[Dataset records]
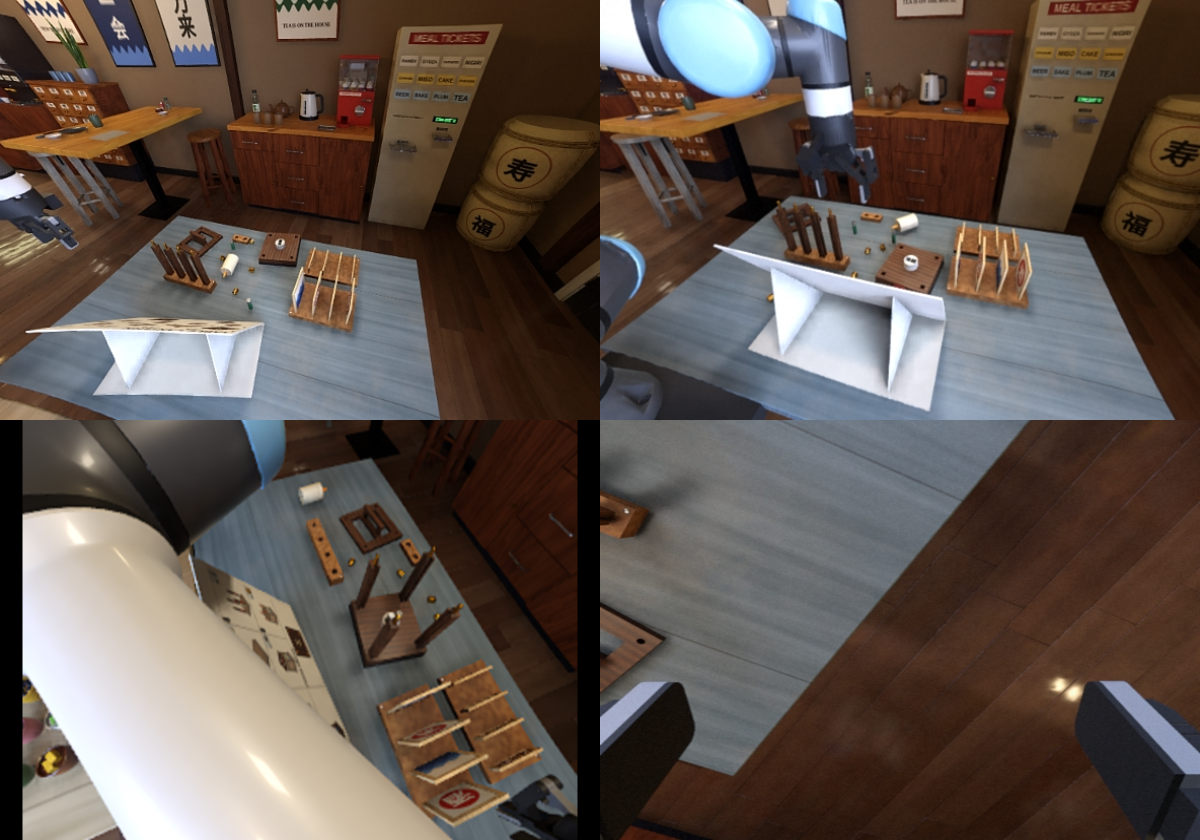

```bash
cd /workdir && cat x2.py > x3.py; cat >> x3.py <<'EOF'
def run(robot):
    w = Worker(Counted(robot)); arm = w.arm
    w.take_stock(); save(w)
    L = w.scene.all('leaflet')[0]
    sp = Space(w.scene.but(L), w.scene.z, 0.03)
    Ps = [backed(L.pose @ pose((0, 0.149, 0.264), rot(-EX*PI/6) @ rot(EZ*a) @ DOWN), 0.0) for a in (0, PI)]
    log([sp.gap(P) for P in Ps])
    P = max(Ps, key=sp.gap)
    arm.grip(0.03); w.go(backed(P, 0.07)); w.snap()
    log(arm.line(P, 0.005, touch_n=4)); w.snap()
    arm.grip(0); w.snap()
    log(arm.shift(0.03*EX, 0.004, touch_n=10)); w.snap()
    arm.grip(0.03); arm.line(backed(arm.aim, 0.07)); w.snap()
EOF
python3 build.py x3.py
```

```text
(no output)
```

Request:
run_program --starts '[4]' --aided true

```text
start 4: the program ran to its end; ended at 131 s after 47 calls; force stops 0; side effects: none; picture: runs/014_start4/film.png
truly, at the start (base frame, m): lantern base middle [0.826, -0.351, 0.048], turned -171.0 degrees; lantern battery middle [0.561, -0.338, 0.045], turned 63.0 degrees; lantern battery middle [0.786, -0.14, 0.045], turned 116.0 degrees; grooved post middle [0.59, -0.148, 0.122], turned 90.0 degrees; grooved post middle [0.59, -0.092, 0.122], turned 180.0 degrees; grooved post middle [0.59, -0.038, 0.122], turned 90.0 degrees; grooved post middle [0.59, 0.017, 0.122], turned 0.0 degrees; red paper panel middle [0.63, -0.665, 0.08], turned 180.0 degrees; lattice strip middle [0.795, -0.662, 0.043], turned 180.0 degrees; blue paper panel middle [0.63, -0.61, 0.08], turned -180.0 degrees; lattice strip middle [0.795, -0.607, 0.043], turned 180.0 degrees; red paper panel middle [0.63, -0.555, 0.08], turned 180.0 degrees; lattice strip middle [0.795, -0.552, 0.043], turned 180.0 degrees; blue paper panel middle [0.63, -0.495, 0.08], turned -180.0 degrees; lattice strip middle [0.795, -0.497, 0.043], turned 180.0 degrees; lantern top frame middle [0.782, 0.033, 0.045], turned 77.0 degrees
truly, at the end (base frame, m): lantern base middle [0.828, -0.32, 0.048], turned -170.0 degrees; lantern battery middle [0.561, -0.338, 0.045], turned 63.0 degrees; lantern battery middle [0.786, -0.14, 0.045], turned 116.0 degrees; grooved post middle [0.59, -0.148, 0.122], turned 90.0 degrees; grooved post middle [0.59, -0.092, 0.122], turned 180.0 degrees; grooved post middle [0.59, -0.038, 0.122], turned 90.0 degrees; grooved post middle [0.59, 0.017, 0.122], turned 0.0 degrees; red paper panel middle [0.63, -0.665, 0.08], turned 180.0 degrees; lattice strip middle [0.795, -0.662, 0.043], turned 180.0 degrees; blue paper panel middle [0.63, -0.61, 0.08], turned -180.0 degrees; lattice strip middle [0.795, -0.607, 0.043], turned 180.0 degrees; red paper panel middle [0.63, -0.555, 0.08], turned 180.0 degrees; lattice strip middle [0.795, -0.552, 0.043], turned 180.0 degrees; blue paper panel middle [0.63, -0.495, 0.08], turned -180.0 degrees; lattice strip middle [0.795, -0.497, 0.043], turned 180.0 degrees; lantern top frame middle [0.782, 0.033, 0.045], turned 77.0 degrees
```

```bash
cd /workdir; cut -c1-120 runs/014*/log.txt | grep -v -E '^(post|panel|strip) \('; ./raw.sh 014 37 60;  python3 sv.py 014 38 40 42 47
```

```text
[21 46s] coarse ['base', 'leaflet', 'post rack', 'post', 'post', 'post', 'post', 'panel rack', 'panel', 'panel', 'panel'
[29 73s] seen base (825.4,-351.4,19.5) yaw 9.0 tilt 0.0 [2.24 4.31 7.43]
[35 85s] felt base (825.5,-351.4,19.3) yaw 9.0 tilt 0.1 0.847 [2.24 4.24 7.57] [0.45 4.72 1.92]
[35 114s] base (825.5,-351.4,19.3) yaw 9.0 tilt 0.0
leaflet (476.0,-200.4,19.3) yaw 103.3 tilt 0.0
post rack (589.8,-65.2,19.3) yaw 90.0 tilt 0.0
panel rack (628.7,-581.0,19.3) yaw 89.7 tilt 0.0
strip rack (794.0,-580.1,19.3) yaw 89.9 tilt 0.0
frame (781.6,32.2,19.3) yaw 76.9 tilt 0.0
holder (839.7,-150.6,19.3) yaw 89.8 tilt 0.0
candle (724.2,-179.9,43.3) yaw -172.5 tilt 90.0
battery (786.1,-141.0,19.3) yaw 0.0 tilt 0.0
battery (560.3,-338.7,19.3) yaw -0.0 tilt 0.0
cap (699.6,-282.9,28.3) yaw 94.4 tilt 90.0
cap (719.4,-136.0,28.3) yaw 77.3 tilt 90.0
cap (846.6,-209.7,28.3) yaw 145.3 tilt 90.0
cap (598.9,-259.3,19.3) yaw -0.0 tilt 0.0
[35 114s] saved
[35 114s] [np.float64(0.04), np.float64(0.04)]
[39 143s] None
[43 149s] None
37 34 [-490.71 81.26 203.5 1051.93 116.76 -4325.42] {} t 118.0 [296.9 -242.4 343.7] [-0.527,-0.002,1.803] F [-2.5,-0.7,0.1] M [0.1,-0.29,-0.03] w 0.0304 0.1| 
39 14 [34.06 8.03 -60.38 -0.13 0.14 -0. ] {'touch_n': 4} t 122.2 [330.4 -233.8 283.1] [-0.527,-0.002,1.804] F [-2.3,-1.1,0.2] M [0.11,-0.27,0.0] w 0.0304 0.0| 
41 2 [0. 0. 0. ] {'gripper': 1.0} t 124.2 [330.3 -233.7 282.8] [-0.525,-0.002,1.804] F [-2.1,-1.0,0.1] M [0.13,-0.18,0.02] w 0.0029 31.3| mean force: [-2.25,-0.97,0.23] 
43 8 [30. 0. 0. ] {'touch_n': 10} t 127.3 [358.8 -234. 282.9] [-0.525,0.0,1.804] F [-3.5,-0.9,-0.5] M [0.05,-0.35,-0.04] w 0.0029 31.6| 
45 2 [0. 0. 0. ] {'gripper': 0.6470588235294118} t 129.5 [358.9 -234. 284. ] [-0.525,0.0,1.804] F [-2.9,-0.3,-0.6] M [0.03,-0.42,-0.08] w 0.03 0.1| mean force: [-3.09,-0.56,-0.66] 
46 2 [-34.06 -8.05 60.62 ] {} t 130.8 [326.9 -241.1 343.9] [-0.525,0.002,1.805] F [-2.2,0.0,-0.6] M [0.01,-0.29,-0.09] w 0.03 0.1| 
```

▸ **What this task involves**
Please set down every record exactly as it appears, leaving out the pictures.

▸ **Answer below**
```bash
cd /workdir && cat x2.py > x3.py; cat >> x3.py <<'EOF'
def run(robot):
    w = Worker(Counted(robot)); arm = w.arm
    w.take_stock(); save(w)
    L = w.scene.all('leaflet')[0]
    sp = Space(w.scene.but(L), w.scene.z, 0.03)
    Ps = [backed(L.pose @ pose((0, 0.149, 0.264), rot(-EX*PI/6) @ rot(EZ*a) @ DOWN), 0.0) for a in (0, PI)]
    log([sp.gap(P) for P in Ps])
    P = max(Ps, key=sp.gap)
    arm.grip(0.03); w.go(backed(P, 0.07)); w.snap()
    log(arm.line(P, 0.005, touch_n=4)); w.snap()
    arm.grip(0); w.snap()
    log(arm.shift(0.03*EX, 0.004, touch_n=10)); w.snap()
    arm.grip(0.03); arm.line(backed(arm.aim, 0.07)); w.snap()
EOF
python3 build.py x3.py
```

```text
(no output)
```

Request:
run_program --starts '[4]' --aided true

```text
start 4: the program ran to its end; ended at 131 s after 47 calls; force stops 0; side effects: none; picture: runs/014_start4/film.png
truly, at the start (base frame, m): lantern base middle [0.826, -0.351, 0.048], turned -171.0 degrees; lantern battery middle [0.561, -0.338, 0.045], turned 63.0 degrees; lantern battery middle [0.786, -0.14, 0.045], turned 116.0 degrees; grooved post middle [0.59, -0.148, 0.122], turned 90.0 degrees; grooved post middle [0.59, -0.092, 0.122], turned 180.0 degrees; grooved post middle [0.59, -0.038, 0.122], turned 90.0 degrees; grooved post middle [0.59, 0.017, 0.122], turned 0.0 degrees; red paper panel middle [0.63, -0.665, 0.08], turned 180.0 degrees; lattice strip middle [0.795, -0.662, 0.043], turned 180.0 degrees; blue paper panel middle [0.63, -0.61, 0.08], turned -180.0 degrees; lattice strip middle [0.795, -0.607, 0.043], turned 180.0 degrees; red paper panel middle [0.63, -0.555, 0.08], turned 180.0 degrees; lattice strip middle [0.795, -0.552, 0.043], turned 180.0 degrees; blue paper panel middle [0.63, -0.495, 0.08], turned -180.0 degrees; lattice strip middle [0.795, -0.497, 0.043], turned 180.0 degrees; lantern top frame middle [0.782, 0.033, 0.045], turned 77.0 degrees
truly, at the end (base frame, m): lantern base middle [0.828, -0.32, 0.048], turned -170.0 degrees; lantern battery middle [0.561, -0.338, 0.045], turned 63.0 degrees; lantern battery middle [0.786, -0.14, 0.045], turned 116.0 degrees; grooved post middle [0.59, -0.148, 0.122], turned 90.0 degrees; grooved post middle [0.59, -0.092, 0.122], turned 180.0 degrees; grooved post middle [0.59, -0.038, 0.122], turned 90.0 degrees; grooved post middle [0.59, 0.017, 0.122], turned 0.0 degrees; red paper panel middle [0.63, -0.665, 0.08], turned 180.0 degrees; lattice strip middle [0.795, -0.662, 0.043], turned 180.0 degrees; blue paper panel middle [0.63, -0.61, 0.08], turned -180.0 degrees; lattice strip middle [0.795, -0.607, 0.043], turned 180.0 degrees; red paper panel middle [0.63, -0.555, 0.08], turned 180.0 degrees; lattice strip middle [0.795, -0.552, 0.043], turned 180.0 degrees; blue paper panel middle [0.63, -0.495, 0.08], turned -180.0 degrees; lattice strip middle [0.795, -0.497, 0.043], turned 180.0 degrees; lantern top frame middle [0.782, 0.033, 0.045], turned 77.0 degrees
```

```bash
cd /workdir; cut -c1-120 runs/014*/log.txt | grep -v -E '^(post|panel|strip) \('; ./raw.sh 014 37 60;  python3 sv.py 014 38 40 42 47
```

```text
[21 46s] coarse ['base', 'leaflet', 'post rack', 'post', 'post', 'post', 'post', 'panel rack', 'panel', 'panel', 'panel'
[29 73s] seen base (825.4,-351.4,19.5) yaw 9.0 tilt 0.0 [2.24 4.31 7.43]
[35 85s] felt base (825.5,-351.4,19.3) yaw 9.0 tilt 0.1 0.847 [2.24 4.24 7.57] [0.45 4.72 1.92]
[35 114s] base (825.5,-351.4,19.3) yaw 9.0 tilt 0.0
leaflet (476.0,-200.4,19.3) yaw 103.3 tilt 0.0
post rack (589.8,-65.2,19.3) yaw 90.0 tilt 0.0
panel rack (628.7,-581.0,19.3) yaw 89.7 tilt 0.0
strip rack (794.0,-580.1,19.3) yaw 89.9 tilt 0.0
frame (781.6,32.2,19.3) yaw 76.9 tilt 0.0
holder (839.7,-150.6,19.3) yaw 89.8 tilt 0.0
candle (724.2,-179.9,43.3) yaw -172.5 tilt 90.0
battery (786.1,-141.0,19.3) yaw 0.0 tilt 0.0
battery (560.3,-338.7,19.3) yaw -0.0 tilt 0.0
cap (699.6,-282.9,28.3) yaw 94.4 tilt 90.0
cap (719.4,-136.0,28.3) yaw 77.3 tilt 90.0
cap (846.6,-209.7,28.3) yaw 145.3 tilt 90.0
cap (598.9,-259.3,19.3) yaw -0.0 tilt 0.0
[35 114s] saved
[35 114s] [np.float64(0.04), np.float64(0.04)]
[39 143s] None
[43 149s] None
37 34 [-490.71 81.26 203.5 1051.93 116.76 -4325.42] {} t 118.0 [296.9 -242.4 343.7] [-0.527,-0.002,1.803] F [-2.5,-0.7,0.1] M [0.1,-0.29,-0.03] w 0.0304 0.1| 
39 14 [34.06 8.03 -60.38 -0.13 0.14 -0. ] {'touch_n': 4} t 122.2 [330.4 -233.8 283.1] [-0.527,-0.002,1.804] F [-2.3,-1.1,0.2] M [0.11,-0.27,0.0] w 0.0304 0.0| 
41 2 [0. 0. 0. ] {'gripper': 1.0} t 124.2 [330.3 -233.7 282.8] [-0.525,-0.002,1.804] F [-2.1,-1.0,0.1] M [0.13,-0.18,0.02] w 0.0029 31.3| mean force: [-2.25,-0.97,0.23] 
43 8 [30. 0. 0. ] {'touch_n': 10} t 127.3 [358.8 -234. 282.9] [-0.525,0.0,1.804] F [-3.5,-0.9,-0.5] M [0.05,-0.35,-0.04] w 0.0029 31.6| 
45 2 [0. 0. 0. ] {'gripper': 0.6470588235294118} t 129.5 [358.9 -234. 284. ] [-0.525,0.0,1.804] F [-2.9,-0.3,-0.6] M [0.03,-0.42,-0.08] w 0.03 0.1| mean force: [-3.09,-0.56,-0.66] 
46 2 [-34.06 -8.05 60.62 ] {} t 130.8 [326.9 -241.1 343.9] [-0.525,0.002,1.805] F [-2.2,0.0,-0.6] M [0.01,-0.29,-0.09] w 0.03 0.1| 
```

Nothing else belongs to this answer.